Chef KevaQ remained as the rest of the kitchen crew dispersed. He was round in the belly and a greasy apron barely reached around his middle, the stitches in the sash strained mightily.

“Captain DeHavilland!” he said with a pleased chuckle while from behind the bar he brought up a two glasses and a tall bottle with a long neck and a bulb-like base form, and, resisting the urge to loosen the stopper with his teeth, instead observed Federation politeness and uncorked it with one of the cleaner corners of his apron. The plump depth of the wine bottle resounded back as the seal opened. He poured the glasses. “Welcome to the Dynasty.”

“Thank you,” Corvus grinned, “That was one hell of a welcome,” she added with a chuckle, taking the offering glass. “Welcome to Obsidian Command, Chef. Please. Have one with us?” she waved, suggesting he find a third glass.

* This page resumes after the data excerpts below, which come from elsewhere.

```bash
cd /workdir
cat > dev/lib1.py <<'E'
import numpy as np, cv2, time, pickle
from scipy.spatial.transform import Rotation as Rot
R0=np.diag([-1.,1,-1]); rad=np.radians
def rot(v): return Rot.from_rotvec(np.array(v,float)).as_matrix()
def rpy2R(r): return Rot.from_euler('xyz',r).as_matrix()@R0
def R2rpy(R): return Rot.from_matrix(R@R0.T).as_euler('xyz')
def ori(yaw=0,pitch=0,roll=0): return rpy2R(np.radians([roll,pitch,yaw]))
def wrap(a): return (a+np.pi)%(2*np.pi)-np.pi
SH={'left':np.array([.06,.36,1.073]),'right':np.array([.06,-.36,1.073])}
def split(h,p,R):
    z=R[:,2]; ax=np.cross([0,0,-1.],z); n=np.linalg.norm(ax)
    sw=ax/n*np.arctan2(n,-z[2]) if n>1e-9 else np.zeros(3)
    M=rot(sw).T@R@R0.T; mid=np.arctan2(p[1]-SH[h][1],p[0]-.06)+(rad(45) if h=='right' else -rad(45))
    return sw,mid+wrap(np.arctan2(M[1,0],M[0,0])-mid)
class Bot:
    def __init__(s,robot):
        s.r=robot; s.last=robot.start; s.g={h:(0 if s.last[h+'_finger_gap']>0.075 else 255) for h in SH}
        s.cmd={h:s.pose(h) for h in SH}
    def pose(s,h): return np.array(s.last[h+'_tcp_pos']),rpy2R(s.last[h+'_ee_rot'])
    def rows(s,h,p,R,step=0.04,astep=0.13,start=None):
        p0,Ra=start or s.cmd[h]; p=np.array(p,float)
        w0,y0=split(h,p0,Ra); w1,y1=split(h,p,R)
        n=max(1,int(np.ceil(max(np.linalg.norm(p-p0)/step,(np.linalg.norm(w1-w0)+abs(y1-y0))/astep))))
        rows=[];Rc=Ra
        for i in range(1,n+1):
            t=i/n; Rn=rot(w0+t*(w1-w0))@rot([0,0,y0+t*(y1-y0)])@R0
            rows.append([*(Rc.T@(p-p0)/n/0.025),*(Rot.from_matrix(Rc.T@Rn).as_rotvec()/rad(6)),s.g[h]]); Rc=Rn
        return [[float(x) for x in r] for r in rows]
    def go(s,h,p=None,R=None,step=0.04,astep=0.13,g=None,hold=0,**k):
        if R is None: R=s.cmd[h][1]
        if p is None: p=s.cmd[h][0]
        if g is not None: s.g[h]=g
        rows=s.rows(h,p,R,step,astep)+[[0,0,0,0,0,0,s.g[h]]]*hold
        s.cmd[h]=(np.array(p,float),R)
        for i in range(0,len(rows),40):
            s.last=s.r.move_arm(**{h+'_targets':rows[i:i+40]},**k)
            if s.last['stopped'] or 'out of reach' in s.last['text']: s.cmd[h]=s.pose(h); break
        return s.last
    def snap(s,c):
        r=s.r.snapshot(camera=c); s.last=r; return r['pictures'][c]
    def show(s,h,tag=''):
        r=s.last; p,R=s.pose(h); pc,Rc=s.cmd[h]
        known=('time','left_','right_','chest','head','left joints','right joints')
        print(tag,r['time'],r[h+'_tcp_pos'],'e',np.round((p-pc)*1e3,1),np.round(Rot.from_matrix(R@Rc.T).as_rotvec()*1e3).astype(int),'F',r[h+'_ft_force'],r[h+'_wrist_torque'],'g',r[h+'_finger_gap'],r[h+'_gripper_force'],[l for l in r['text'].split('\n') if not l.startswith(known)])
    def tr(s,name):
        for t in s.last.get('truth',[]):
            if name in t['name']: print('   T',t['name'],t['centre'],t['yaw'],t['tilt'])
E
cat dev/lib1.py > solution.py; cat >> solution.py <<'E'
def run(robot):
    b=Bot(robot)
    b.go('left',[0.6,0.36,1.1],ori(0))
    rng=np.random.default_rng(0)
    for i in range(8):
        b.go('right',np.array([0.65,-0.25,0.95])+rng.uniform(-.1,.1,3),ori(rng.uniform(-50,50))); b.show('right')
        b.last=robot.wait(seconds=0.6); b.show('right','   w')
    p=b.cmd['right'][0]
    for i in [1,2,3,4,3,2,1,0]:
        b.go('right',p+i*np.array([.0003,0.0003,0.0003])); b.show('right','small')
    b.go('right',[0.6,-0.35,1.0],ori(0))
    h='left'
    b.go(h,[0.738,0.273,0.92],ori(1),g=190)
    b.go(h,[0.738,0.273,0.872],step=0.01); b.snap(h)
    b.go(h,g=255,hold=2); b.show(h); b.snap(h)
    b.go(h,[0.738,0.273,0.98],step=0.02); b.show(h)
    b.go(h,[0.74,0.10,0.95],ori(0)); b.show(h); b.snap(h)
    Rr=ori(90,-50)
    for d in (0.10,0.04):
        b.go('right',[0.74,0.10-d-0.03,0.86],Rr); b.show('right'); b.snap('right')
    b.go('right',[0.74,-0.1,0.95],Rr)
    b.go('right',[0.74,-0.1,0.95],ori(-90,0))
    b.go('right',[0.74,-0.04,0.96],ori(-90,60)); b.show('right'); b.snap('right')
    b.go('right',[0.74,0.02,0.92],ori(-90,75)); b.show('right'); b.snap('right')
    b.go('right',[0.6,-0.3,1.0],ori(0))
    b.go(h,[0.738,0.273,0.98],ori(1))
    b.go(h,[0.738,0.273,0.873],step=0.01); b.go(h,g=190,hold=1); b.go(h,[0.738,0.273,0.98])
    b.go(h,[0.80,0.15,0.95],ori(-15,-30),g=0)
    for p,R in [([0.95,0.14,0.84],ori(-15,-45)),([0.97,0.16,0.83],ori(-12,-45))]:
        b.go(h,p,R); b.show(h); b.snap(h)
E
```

KevaQ dragged a stool noisily across the deck and sat his creaking bones down, complying and filling a third glass with a satisfied sigh. “It has been a busy day,” he admitted. “Like the advance on Voh'Ragnar Seven, when the chronometers all froze and it was a fortnight before they realized they were fighting inside of a timeloop…”

Corvus raised her glass, “My Klingon’s pretty rusty, but I believe the proverb is: Stop talking! Drink!” she declared firmly, in her best imitation Klingon.

KevaQ raised his glass and drank to that.